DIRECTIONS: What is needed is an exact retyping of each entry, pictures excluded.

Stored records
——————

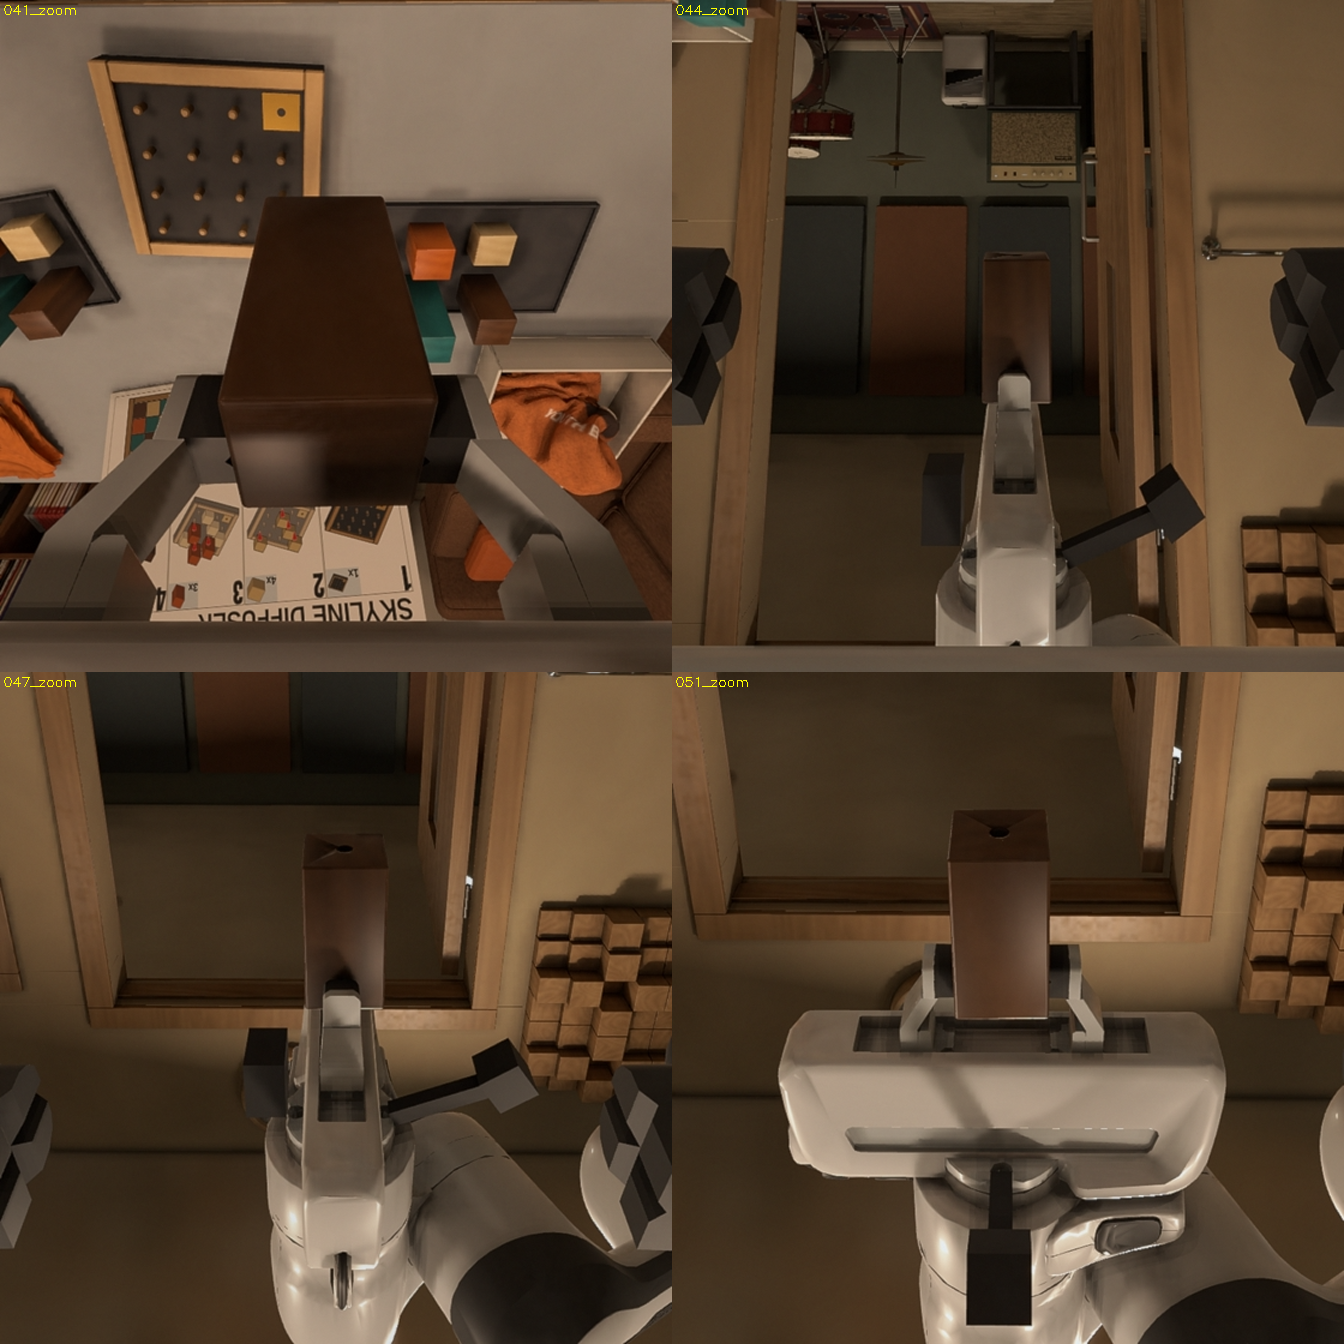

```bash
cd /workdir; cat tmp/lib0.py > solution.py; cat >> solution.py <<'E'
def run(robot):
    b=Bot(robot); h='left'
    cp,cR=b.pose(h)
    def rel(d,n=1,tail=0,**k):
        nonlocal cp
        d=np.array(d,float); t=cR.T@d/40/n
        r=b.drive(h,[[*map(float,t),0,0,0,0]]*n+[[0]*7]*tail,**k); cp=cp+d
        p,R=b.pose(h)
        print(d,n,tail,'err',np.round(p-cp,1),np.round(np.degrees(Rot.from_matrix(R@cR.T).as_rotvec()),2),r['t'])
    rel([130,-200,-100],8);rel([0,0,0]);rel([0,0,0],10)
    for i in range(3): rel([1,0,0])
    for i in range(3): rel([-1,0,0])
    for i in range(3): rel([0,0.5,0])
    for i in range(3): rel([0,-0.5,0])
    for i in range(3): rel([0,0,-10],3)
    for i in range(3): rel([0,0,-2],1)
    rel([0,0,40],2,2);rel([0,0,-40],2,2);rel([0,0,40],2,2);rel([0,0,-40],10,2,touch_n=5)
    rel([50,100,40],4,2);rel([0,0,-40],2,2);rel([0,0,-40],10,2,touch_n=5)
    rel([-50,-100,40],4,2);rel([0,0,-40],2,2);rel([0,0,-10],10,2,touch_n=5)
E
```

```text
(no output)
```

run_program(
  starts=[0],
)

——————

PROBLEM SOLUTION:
```bash
cd /workdir; cat tmp/lib0.py > solution.py; cat >> solution.py <<'E'
def run(robot):
    b=Bot(robot); h='left'
    cp,cR=b.pose(h)
    def rel(d,n=1,tail=0,**k):
        nonlocal cp
        d=np.array(d,float); t=cR.T@d/40/n
        r=b.drive(h,[[*map(float,t),0,0,0,0]]*n+[[0]*7]*tail,**k); cp=cp+d
        p,R=b.pose(h)
        print(d,n,tail,'err',np.round(p-cp,1),np.round(np.degrees(Rot.from_matrix(R@cR.T).as_rotvec()),2),r['t'])
    rel([130,-200,-100],8);rel([0,0,0]);rel([0,0,0],10)
    for i in range(3): rel([1,0,0])
    for i in range(3): rel([-1,0,0])
    for i in range(3): rel([0,0.5,0])
    for i in range(3): rel([0,-0.5,0])
    for i in range(3): rel([0,0,-10],3)
    for i in range(3): rel([0,0,-2],1)
    rel([0,0,40],2,2);rel([0,0,-40],2,2);rel([0,0,40],2,2);rel([0,0,-40],10,2,touch_n=5)
    rel([50,100,40],4,2);rel([0,0,-40],2,2);rel([0,0,-40],10,2,touch_n=5)
    rel([-50,-100,40],4,2);rel([0,0,-40],2,2);rel([0,0,-10],10,2,touch_n=5)
E
```

```text
(no output)
```

run_program(
  starts=[0],
)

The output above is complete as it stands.